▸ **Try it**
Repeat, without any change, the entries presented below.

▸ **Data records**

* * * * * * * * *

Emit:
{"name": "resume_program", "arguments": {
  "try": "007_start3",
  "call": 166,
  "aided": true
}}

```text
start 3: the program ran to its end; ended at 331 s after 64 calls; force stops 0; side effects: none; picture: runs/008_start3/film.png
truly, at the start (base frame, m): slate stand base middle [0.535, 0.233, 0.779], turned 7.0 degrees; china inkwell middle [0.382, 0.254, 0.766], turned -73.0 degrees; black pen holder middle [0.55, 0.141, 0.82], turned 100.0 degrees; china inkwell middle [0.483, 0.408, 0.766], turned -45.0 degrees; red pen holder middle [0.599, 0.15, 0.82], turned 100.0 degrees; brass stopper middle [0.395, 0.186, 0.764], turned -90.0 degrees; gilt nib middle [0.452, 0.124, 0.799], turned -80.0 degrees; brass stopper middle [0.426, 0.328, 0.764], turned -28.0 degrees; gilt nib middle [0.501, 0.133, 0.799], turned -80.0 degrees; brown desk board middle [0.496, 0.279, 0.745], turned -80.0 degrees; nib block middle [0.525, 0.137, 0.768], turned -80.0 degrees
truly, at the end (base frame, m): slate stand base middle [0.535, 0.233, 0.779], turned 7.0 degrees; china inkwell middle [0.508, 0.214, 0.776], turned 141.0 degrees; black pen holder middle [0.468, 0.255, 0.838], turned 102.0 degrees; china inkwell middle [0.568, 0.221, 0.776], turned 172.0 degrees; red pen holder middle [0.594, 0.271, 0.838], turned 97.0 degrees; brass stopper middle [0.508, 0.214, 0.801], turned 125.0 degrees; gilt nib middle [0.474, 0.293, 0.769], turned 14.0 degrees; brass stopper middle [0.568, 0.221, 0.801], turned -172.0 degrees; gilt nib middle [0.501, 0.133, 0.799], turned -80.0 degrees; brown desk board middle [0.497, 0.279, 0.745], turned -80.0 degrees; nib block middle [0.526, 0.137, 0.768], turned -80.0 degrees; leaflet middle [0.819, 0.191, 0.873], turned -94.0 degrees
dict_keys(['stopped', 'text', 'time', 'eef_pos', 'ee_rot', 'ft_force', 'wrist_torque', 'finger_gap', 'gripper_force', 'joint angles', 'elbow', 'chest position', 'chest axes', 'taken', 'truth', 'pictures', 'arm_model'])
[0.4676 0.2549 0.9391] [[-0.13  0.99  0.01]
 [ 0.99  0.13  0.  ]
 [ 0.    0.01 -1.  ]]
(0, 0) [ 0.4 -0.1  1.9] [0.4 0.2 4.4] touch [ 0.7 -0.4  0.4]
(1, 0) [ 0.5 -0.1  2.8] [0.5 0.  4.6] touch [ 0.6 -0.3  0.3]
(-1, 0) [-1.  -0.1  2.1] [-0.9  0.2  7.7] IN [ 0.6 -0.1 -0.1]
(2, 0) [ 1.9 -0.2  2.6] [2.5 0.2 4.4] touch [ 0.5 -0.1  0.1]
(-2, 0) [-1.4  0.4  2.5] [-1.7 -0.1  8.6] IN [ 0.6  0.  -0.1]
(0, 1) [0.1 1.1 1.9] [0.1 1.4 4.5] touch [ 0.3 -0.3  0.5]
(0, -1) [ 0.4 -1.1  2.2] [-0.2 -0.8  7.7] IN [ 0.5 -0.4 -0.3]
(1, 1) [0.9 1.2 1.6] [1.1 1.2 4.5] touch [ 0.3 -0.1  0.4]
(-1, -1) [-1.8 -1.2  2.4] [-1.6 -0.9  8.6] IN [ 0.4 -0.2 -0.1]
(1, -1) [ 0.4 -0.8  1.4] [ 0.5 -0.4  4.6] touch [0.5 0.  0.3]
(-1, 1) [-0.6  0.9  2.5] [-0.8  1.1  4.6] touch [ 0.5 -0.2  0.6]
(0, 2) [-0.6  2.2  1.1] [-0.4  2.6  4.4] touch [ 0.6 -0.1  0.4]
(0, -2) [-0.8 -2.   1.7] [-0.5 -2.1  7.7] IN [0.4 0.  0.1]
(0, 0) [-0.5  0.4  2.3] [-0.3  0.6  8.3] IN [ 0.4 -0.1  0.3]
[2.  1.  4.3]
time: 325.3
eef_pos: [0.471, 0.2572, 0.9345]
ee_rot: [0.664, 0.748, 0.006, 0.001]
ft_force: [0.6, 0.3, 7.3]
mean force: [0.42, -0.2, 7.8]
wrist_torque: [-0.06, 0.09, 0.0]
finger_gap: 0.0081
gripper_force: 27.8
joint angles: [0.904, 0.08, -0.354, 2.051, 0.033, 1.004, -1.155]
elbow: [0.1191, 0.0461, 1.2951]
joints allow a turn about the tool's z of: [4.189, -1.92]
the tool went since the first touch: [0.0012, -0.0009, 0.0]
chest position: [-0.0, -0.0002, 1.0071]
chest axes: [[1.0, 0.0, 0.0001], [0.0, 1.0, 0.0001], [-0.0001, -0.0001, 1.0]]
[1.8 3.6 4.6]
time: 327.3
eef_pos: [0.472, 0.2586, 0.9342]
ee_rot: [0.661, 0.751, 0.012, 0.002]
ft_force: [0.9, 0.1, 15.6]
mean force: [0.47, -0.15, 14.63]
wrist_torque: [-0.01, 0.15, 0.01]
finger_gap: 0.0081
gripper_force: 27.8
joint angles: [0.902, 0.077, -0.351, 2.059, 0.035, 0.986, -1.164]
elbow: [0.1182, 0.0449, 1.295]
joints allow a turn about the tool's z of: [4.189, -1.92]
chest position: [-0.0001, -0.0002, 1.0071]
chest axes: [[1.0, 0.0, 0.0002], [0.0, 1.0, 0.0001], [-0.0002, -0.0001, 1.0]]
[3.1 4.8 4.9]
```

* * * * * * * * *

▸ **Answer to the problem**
Emit:
{"name": "resume_program", "arguments": {
  "try": "007_start3",
  "call": 166,
  "aided": true
}}

```text
start 3: the program ran to its end; ended at 331 s after 64 calls; force stops 0; side effects: none; picture: runs/008_start3/film.png
truly, at the start (base frame, m): slate stand base middle [0.535, 0.233, 0.779], turned 7.0 degrees; china inkwell middle [0.382, 0.254, 0.766], turned -73.0 degrees; black pen holder middle [0.55, 0.141, 0.82], turned 100.0 degrees; china inkwell middle [0.483, 0.408, 0.766], turned -45.0 degrees; red pen holder middle [0.599, 0.15, 0.82], turned 100.0 degrees; brass stopper middle [0.395, 0.186, 0.764], turned -90.0 degrees; gilt nib middle [0.452, 0.124, 0.799], turned -80.0 degrees; brass stopper middle [0.426, 0.328, 0.764], turned -28.0 degrees; gilt nib middle [0.501, 0.133, 0.799], turned -80.0 degrees; brown desk board middle [0.496, 0.279, 0.745], turned -80.0 degrees; nib block middle [0.525, 0.137, 0.768], turned -80.0 degrees
truly, at the end (base frame, m): slate stand base middle [0.535, 0.233, 0.779], turned 7.0 degrees; china inkwell middle [0.508, 0.214, 0.776], turned 141.0 degrees; black pen holder middle [0.468, 0.255, 0.838], turned 102.0 degrees; china inkwell middle [0.568, 0.221, 0.776], turned 172.0 degrees; red pen holder middle [0.594, 0.271, 0.838], turned 97.0 degrees; brass stopper middle [0.508, 0.214, 0.801], turned 125.0 degrees; gilt nib middle [0.474, 0.293, 0.769], turned 14.0 degrees; brass stopper middle [0.568, 0.221, 0.801], turned -172.0 degrees; gilt nib middle [0.501, 0.133, 0.799], turned -80.0 degrees; brown desk board middle [0.497, 0.279, 0.745], turned -80.0 degrees; nib block middle [0.526, 0.137, 0.768], turned -80.0 degrees; leaflet middle [0.819, 0.191, 0.873], turned -94.0 degrees
dict_keys(['stopped', 'text', 'time', 'eef_pos', 'ee_rot', 'ft_force', 'wrist_torque', 'finger_gap', 'gripper_force', 'joint angles', 'elbow', 'chest position', 'chest axes', 'taken', 'truth', 'pictures', 'arm_model'])
[0.4676 0.2549 0.9391] [[-0.13  0.99  0.01]
 [ 0.99  0.13  0.  ]
 [ 0.    0.01 -1.  ]]
(0, 0) [ 0.4 -0.1  1.9] [0.4 0.2 4.4] touch [ 0.7 -0.4  0.4]
(1, 0) [ 0.5 -0.1  2.8] [0.5 0.  4.6] touch [ 0.6 -0.3  0.3]
(-1, 0) [-1.  -0.1  2.1] [-0.9  0.2  7.7] IN [ 0.6 -0.1 -0.1]
(2, 0) [ 1.9 -0.2  2.6] [2.5 0.2 4.4] touch [ 0.5 -0.1  0.1]
(-2, 0) [-1.4  0.4  2.5] [-1.7 -0.1  8.6] IN [ 0.6  0.  -0.1]
(0, 1) [0.1 1.1 1.9] [0.1 1.4 4.5] touch [ 0.3 -0.3  0.5]
(0, -1) [ 0.4 -1.1  2.2] [-0.2 -0.8  7.7] IN [ 0.5 -0.4 -0.3]
(1, 1) [0.9 1.2 1.6] [1.1 1.2 4.5] touch [ 0.3 -0.1  0.4]
(-1, -1) [-1.8 -1.2  2.4] [-1.6 -0.9  8.6] IN [ 0.4 -0.2 -0.1]
(1, -1) [ 0.4 -0.8  1.4] [ 0.5 -0.4  4.6] touch [0.5 0.  0.3]
(-1, 1) [-0.6  0.9  2.5] [-0.8  1.1  4.6] touch [ 0.5 -0.2  0.6]
(0, 2) [-0.6  2.2  1.1] [-0.4  2.6  4.4] touch [ 0.6 -0.1  0.4]
(0, -2) [-0.8 -2.   1.7] [-0.5 -2.1  7.7] IN [0.4 0.  0.1]
(0, 0) [-0.5  0.4  2.3] [-0.3  0.6  8.3] IN [ 0.4 -0.1  0.3]
[2.  1.  4.3]
time: 325.3
eef_pos: [0.471, 0.2572, 0.9345]
ee_rot: [0.664, 0.748, 0.006, 0.001]
ft_force: [0.6, 0.3, 7.3]
mean force: [0.42, -0.2, 7.8]
wrist_torque: [-0.06, 0.09, 0.0]
finger_gap: 0.0081
gripper_force: 27.8
joint angles: [0.904, 0.08, -0.354, 2.051, 0.033, 1.004, -1.155]
elbow: [0.1191, 0.0461, 1.2951]
joints allow a turn about the tool's z of: [4.189, -1.92]
the tool went since the first touch: [0.0012, -0.0009, 0.0]
chest position: [-0.0, -0.0002, 1.0071]
chest axes: [[1.0, 0.0, 0.0001], [0.0, 1.0, 0.0001], [-0.0001, -0.0001, 1.0]]
[1.8 3.6 4.6]
time: 327.3
eef_pos: [0.472, 0.2586, 0.9342]
ee_rot: [0.661, 0.751, 0.012, 0.002]
ft_force: [0.9, 0.1, 15.6]
mean force: [0.47, -0.15, 14.63]
wrist_torque: [-0.01, 0.15, 0.01]
finger_gap: 0.0081
gripper_force: 27.8
joint angles: [0.902, 0.077, -0.351, 2.059, 0.035, 0.986, -1.164]
elbow: [0.1182, 0.0449, 1.295]
joints allow a turn about the tool's z of: [4.189, -1.92]
chest position: [-0.0001, -0.0002, 1.0071]
chest axes: [[1.0, 0.0, 0.0002], [0.0, 1.0, 0.0001], [-0.0002, -0.0001, 1.0]]
[3.1 4.8 4.9]
```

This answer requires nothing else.